İklim değişikliğiyle mücadele sadece teşvikleri doğru düzenlemekten mi ibaret? Daha güçlendirilmiş ve standartlaştırılmış ÇSY ölçütleri küresel salım hedeflerine ulaşmanın anahtarı mı? Ne yazık ki hayır, en az iki sebepten dolayı.
Birincisi, şirketler, hissedarların tekliflerini gerçekleştirmek zorunda değil, büyük yatırımcılar ve fon yöneticileri müttefiklerimiz değil. Vekaleten kullanılan oyları takip eden bir proje olan FundVotes'a göre, BlackRock, Invesco, BNY Mellon ve Vanguard'ın hepsi ExxonMobil ve Chevron'un yıllık toplantılarında şirketlerin iklim değişikliği beyanlarını artırmayı hedefleyen hissedar tekliflerine karşı oy kullandı. The Guardian'ın yeni araştırması bu bulguyu doğruluyor: "2015 ve 2019 yılları arasında BlackRock ve Vanguard FTSE 100 ve S&P 500 fosil yakıt şirketlerindeki iklim bağlantılı önergelerin yüzde 80'inden fazlasına ya karşı çıktı ya da oy kullanmadı."
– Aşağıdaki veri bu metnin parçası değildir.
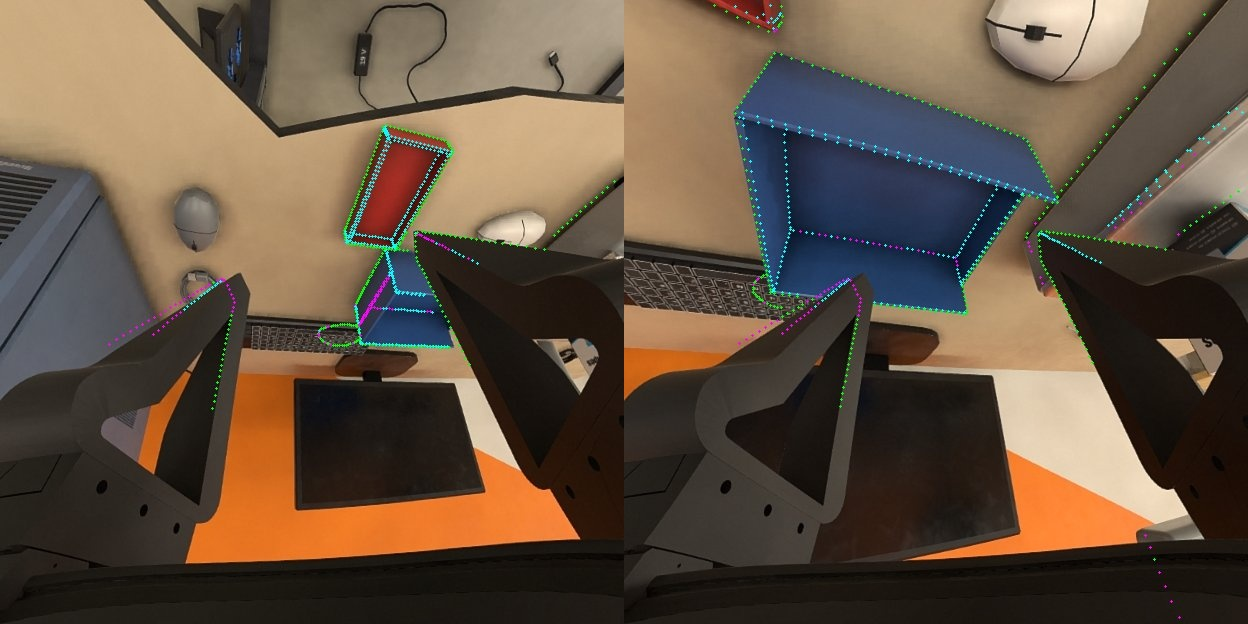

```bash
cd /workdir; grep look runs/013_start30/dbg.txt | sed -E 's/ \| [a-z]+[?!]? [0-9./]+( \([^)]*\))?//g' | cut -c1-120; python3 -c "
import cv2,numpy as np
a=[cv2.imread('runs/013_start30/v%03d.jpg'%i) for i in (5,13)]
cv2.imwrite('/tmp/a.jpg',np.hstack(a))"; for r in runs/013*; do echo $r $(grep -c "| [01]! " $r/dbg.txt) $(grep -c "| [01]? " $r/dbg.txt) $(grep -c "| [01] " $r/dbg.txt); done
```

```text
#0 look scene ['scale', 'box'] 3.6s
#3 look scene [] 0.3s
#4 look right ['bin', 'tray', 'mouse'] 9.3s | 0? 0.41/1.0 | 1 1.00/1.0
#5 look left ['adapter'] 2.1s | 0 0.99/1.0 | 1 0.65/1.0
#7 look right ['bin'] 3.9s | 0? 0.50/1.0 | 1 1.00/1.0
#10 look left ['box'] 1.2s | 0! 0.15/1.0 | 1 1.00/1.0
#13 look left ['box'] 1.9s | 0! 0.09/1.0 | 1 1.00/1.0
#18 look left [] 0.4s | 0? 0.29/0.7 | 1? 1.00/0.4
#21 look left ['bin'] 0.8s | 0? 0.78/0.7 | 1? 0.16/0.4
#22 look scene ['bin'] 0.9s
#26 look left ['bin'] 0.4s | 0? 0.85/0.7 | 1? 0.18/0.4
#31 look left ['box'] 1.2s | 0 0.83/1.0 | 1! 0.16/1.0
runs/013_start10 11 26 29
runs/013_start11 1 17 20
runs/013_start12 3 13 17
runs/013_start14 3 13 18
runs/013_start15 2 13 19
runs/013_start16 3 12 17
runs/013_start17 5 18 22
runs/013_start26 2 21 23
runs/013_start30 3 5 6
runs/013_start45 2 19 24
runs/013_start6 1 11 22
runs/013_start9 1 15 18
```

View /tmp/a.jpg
Para yöneticilerinin fosil yakıttan dönüşümü hızlandırmak için nüfuzlarını kullanmamalarındaki isteksizliği açıklamak çok kolay: kirli enerji şirketlerinde çok büyük yatırımları var. En büyük üç fon yöneticisi, BlackRock, Vanguard ve State Street, "toplam 300 milyar dolarlık (yaklaşık 1 trilyon 750 milyar TL) fosil yakıt yatırımı portföyü" var -2016'dan beri neredeyse %35 büyümüş bir portföy.
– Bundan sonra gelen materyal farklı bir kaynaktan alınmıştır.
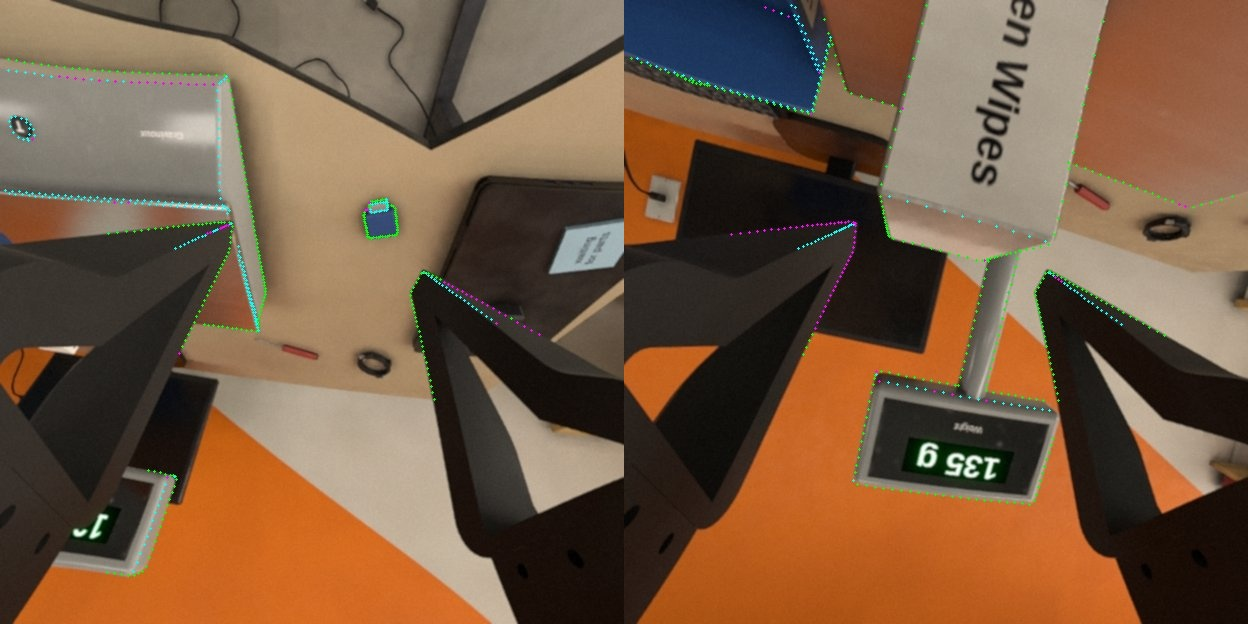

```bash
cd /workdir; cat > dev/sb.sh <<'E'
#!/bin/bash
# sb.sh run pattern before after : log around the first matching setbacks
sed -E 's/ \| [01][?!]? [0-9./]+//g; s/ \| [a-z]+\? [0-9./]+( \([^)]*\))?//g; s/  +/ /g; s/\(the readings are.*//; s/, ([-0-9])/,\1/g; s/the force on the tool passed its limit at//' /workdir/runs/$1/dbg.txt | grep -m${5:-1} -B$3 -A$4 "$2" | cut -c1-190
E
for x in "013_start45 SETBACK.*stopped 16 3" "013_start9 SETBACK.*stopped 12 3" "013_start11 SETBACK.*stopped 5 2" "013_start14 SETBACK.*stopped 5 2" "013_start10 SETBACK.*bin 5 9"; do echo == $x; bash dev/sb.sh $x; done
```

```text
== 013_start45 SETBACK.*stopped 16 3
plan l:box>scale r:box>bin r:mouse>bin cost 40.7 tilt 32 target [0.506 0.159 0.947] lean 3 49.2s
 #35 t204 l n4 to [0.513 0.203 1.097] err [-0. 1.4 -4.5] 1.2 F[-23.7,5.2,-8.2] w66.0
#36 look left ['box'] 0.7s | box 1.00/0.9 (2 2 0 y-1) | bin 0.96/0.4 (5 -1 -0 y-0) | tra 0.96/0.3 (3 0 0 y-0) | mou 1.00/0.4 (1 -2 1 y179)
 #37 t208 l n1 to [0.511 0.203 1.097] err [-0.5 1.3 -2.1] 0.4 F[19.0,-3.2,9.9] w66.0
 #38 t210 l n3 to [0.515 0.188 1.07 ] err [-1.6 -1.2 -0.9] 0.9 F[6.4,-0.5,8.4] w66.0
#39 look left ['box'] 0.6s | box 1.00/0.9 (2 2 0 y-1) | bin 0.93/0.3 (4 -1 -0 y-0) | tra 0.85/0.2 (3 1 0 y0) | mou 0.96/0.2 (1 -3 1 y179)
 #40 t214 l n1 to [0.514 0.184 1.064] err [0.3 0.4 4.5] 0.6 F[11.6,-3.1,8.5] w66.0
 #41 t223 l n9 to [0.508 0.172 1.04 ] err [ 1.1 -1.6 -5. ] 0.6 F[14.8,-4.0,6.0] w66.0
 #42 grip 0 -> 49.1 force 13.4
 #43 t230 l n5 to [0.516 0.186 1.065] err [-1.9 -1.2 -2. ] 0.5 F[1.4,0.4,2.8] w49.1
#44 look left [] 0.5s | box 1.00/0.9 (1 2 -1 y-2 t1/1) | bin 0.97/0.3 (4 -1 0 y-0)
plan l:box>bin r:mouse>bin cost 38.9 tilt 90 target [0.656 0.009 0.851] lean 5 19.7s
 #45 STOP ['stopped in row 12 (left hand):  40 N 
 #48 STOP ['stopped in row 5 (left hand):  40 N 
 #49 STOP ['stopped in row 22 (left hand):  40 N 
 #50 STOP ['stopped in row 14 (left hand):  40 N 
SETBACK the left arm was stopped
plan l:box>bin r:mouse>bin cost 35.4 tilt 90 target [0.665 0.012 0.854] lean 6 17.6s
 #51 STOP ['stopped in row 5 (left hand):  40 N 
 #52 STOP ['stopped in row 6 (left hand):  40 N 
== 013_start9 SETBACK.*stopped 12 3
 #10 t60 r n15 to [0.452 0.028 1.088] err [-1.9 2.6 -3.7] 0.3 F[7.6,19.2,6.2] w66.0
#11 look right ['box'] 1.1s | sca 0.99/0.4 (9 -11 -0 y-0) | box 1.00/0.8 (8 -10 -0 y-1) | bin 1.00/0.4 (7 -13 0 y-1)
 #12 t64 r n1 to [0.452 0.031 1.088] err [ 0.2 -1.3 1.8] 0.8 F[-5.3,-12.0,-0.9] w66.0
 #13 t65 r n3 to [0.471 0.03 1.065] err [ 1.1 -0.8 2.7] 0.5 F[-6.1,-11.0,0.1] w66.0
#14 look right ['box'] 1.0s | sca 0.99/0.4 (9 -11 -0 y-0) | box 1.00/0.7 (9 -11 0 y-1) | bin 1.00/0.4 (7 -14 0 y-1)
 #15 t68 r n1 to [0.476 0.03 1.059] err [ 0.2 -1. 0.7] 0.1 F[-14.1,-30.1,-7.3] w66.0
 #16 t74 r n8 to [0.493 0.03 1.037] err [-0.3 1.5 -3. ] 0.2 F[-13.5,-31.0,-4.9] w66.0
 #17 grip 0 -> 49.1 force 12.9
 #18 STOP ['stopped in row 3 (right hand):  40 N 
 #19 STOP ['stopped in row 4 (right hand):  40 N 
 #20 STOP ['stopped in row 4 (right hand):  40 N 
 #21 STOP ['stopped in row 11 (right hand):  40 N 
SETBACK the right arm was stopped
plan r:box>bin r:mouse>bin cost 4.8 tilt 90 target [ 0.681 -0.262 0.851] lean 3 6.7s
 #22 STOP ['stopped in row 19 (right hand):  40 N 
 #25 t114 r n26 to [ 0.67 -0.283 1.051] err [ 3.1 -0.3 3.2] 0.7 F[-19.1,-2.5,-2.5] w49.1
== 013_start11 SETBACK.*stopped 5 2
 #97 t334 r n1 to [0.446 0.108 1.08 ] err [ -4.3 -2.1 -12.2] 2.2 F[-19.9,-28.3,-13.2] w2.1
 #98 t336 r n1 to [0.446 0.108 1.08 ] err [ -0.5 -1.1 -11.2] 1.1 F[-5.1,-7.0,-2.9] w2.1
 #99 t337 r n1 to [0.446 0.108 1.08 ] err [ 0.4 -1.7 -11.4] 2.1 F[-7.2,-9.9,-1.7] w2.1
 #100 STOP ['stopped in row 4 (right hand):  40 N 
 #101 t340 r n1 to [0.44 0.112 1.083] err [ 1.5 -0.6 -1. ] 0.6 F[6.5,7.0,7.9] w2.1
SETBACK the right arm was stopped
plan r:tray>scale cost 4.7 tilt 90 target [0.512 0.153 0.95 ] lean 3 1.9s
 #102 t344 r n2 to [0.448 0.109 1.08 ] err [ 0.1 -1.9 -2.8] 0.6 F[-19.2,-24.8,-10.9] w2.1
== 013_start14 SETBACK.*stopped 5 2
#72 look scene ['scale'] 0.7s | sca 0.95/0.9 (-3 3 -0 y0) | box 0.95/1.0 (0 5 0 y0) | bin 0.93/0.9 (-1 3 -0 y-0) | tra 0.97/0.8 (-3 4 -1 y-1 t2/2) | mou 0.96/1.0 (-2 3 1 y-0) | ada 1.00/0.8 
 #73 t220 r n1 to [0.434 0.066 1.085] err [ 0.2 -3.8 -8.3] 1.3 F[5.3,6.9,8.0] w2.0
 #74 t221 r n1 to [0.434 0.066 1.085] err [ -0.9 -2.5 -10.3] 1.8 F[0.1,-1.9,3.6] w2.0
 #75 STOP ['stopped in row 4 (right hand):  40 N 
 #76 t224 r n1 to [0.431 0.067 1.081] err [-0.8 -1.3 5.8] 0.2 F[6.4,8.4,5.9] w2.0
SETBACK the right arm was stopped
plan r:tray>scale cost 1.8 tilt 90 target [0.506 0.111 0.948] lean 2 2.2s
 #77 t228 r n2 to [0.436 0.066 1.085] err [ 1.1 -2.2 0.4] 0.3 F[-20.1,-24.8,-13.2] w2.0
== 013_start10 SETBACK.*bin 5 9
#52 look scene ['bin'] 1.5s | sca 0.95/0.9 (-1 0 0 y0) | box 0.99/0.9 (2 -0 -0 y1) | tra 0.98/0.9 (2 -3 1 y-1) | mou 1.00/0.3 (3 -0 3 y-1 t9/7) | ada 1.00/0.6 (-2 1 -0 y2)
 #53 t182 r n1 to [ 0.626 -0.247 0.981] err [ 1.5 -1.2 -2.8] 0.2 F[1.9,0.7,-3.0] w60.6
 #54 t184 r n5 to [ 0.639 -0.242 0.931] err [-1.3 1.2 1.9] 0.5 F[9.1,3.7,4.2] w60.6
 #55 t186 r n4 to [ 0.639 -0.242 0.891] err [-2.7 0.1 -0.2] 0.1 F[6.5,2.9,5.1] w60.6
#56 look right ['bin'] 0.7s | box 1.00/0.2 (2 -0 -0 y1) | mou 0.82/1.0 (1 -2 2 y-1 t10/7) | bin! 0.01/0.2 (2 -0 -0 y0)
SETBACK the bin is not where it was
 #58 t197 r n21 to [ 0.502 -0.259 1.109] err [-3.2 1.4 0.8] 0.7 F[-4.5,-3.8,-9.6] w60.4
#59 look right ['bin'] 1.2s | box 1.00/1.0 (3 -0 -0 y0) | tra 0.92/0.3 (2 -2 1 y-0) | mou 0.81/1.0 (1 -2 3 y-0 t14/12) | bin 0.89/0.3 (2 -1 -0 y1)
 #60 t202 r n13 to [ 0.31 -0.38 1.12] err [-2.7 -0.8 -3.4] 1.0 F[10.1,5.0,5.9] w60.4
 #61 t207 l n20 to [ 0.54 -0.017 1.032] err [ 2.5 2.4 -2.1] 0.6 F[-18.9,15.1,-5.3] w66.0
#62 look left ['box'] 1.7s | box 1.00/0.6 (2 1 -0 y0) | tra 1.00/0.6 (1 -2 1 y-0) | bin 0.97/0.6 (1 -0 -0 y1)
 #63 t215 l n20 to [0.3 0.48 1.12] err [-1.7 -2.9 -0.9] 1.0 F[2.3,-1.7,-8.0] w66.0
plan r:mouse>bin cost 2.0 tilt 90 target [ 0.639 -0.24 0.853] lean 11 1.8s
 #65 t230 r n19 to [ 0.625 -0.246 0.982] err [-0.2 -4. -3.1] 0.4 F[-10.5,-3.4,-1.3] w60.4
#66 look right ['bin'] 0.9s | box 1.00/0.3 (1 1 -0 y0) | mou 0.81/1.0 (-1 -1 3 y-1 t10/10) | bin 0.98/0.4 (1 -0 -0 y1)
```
İklim değişikliğini çözmesi için neden piyasa mekanizmalarına güvenemeyeceğimizin ikinci bir sebebi, şu anda, fon ve tahvillerdeki "yeşil" etiketinin hukuki bir dayanağı olmaması -şirketler ve siyasetteki müttefikleri böyle kalması için çok uğraşıyor. Eğer yeşil fon ve tahviller gerçekten yeşil olmayan şirketlere yatırım yaparsa yasal bir yaptırım yok, sadece itibarları zedeleniyor. Yatırımcıların nasıl yanlış yönlendirildiğine dair tek bir örnek olarak, borsada takas edilen 500 milyon dolarlık (yaklaşık 2 trilyon 920 milyar TL) Vanguard fonunun aksine söz verilmiş olmasına rağmen yakın bir zamanda petrol ve gaz şirketlerine yatırım yaptığı ortaya çıktı. Ve bir sürü ÇSY ölçütü olduğu için, neredeyse her şirket kendisini yeşil olarak pazarlayabilir -bu yüzden "yeşil" fracking (hidrolik kırma) şirketleri ortaya çıktı.
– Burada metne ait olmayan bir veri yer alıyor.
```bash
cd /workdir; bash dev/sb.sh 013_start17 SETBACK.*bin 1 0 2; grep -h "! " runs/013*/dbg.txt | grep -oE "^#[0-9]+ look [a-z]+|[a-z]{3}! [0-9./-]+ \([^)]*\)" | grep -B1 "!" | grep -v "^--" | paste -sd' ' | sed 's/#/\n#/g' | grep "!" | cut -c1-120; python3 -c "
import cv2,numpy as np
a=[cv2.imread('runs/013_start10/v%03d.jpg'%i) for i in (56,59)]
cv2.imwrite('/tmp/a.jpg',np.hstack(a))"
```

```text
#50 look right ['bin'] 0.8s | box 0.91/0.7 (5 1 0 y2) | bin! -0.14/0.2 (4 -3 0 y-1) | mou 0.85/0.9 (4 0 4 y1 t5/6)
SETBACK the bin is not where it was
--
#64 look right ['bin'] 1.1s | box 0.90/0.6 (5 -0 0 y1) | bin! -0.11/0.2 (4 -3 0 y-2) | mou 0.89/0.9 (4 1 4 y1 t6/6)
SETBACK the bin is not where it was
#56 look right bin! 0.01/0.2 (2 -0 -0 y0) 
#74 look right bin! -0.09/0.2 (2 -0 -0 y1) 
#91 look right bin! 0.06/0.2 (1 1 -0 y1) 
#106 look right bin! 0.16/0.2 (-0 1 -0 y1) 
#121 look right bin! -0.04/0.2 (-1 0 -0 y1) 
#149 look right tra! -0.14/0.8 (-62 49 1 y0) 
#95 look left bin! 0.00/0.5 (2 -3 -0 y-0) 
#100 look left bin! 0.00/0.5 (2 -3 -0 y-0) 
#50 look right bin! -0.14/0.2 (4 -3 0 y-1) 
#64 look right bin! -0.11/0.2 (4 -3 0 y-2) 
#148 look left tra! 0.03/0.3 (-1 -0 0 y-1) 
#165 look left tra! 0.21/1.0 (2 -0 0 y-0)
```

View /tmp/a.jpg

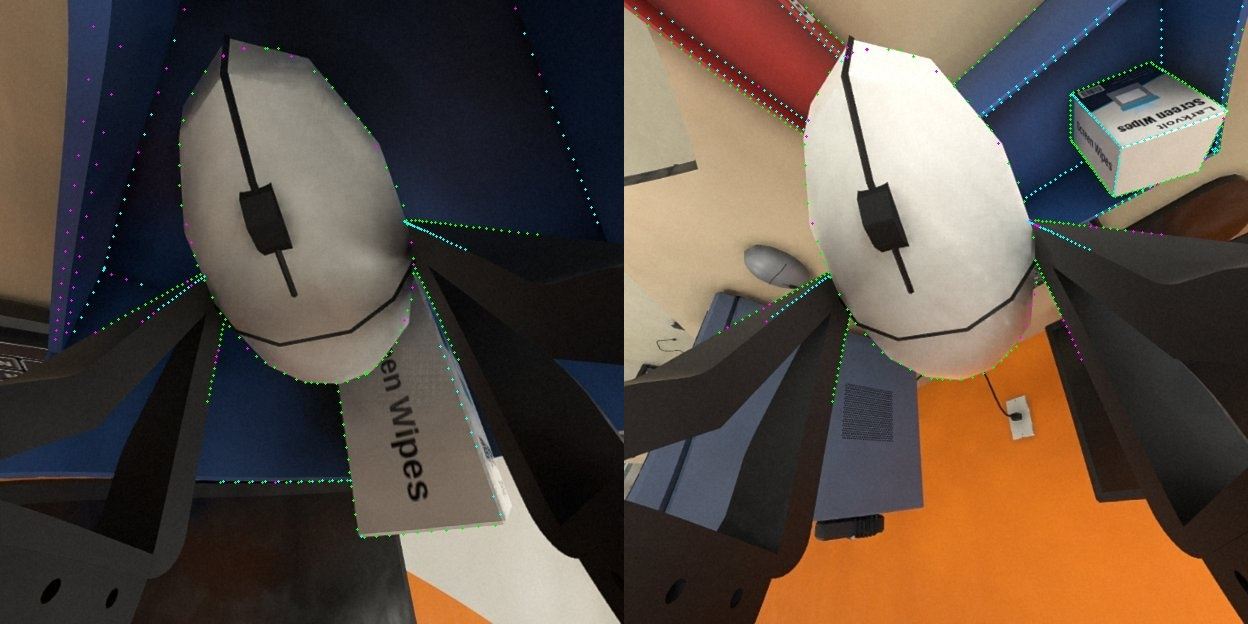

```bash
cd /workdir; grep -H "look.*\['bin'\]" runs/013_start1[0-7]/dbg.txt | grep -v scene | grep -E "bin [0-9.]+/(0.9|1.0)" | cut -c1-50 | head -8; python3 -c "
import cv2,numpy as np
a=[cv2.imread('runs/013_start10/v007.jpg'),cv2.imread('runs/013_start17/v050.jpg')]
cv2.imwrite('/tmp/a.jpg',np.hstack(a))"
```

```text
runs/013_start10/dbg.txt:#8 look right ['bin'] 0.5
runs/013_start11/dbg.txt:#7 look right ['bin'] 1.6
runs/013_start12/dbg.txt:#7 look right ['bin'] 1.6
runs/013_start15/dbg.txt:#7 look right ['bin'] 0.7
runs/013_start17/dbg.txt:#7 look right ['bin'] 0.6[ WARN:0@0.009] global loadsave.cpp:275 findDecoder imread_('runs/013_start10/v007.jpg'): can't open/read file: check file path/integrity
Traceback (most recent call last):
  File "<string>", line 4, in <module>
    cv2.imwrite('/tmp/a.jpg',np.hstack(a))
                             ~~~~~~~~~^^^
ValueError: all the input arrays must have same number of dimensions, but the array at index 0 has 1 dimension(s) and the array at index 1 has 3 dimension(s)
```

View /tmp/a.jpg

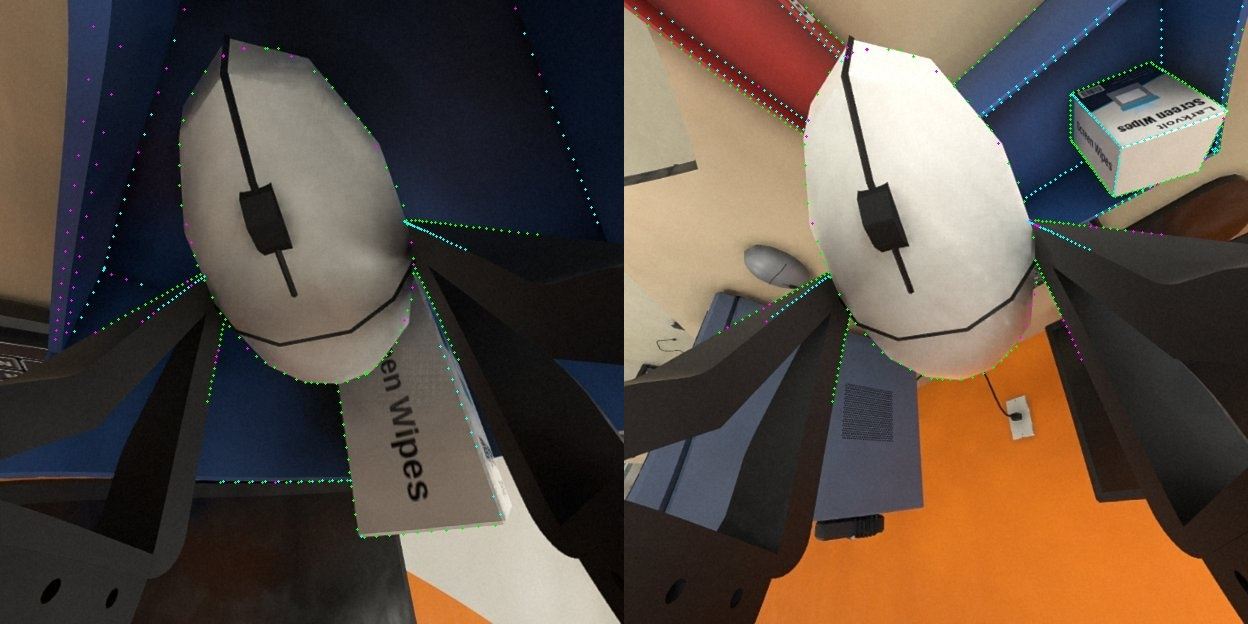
Şirketlerdekiler bile yeşil kapitalizmin sınırlarını biliyor. International Accounting Standards Board'ın (Uluslararası Muhasebe Standartları Kurulu) başkanı Hans Hoogervorts'ın yakın bir zamanda dediği gibi: "Şirketlerin gezegeni, karın üstüne koyması için sürdürülebilirlik raporlarının etkili olmasını beklememeliyiz... Yeşil yıkama (şirketlerin kendilerini çevresel sorumluluğa sahipmiş gibi konumlandırması çn.) çok yaygın."
Kendi kendini rapor etme, derecelendirme sistemleri ve dünyanın en büyük para yöneticilerinin sözde yeşil gayeleri dünyanın en büyük şirketlerinin doymak bilmez iştahlarını kesmeyecek. ÇSY ölçütleri ve etki yatırımları çoğunlukla boş heyecandan ibaret -gezegeni gelecek nesiller için koruma isteğimizin "uyandırdığı" kapitalistlerin para kazanması için bir fırsat. Şirketler iklim adaleti hareketini gasp etmeye çalışıyor. Sadece cesur, büyük ölçekli, insan odaklı bir hareket onları durdurabilir.
*Bu makalede yer alan fikirler yazara aittir ve Independent Türkçe’nin editöryal politikasını yansıtmayabilir.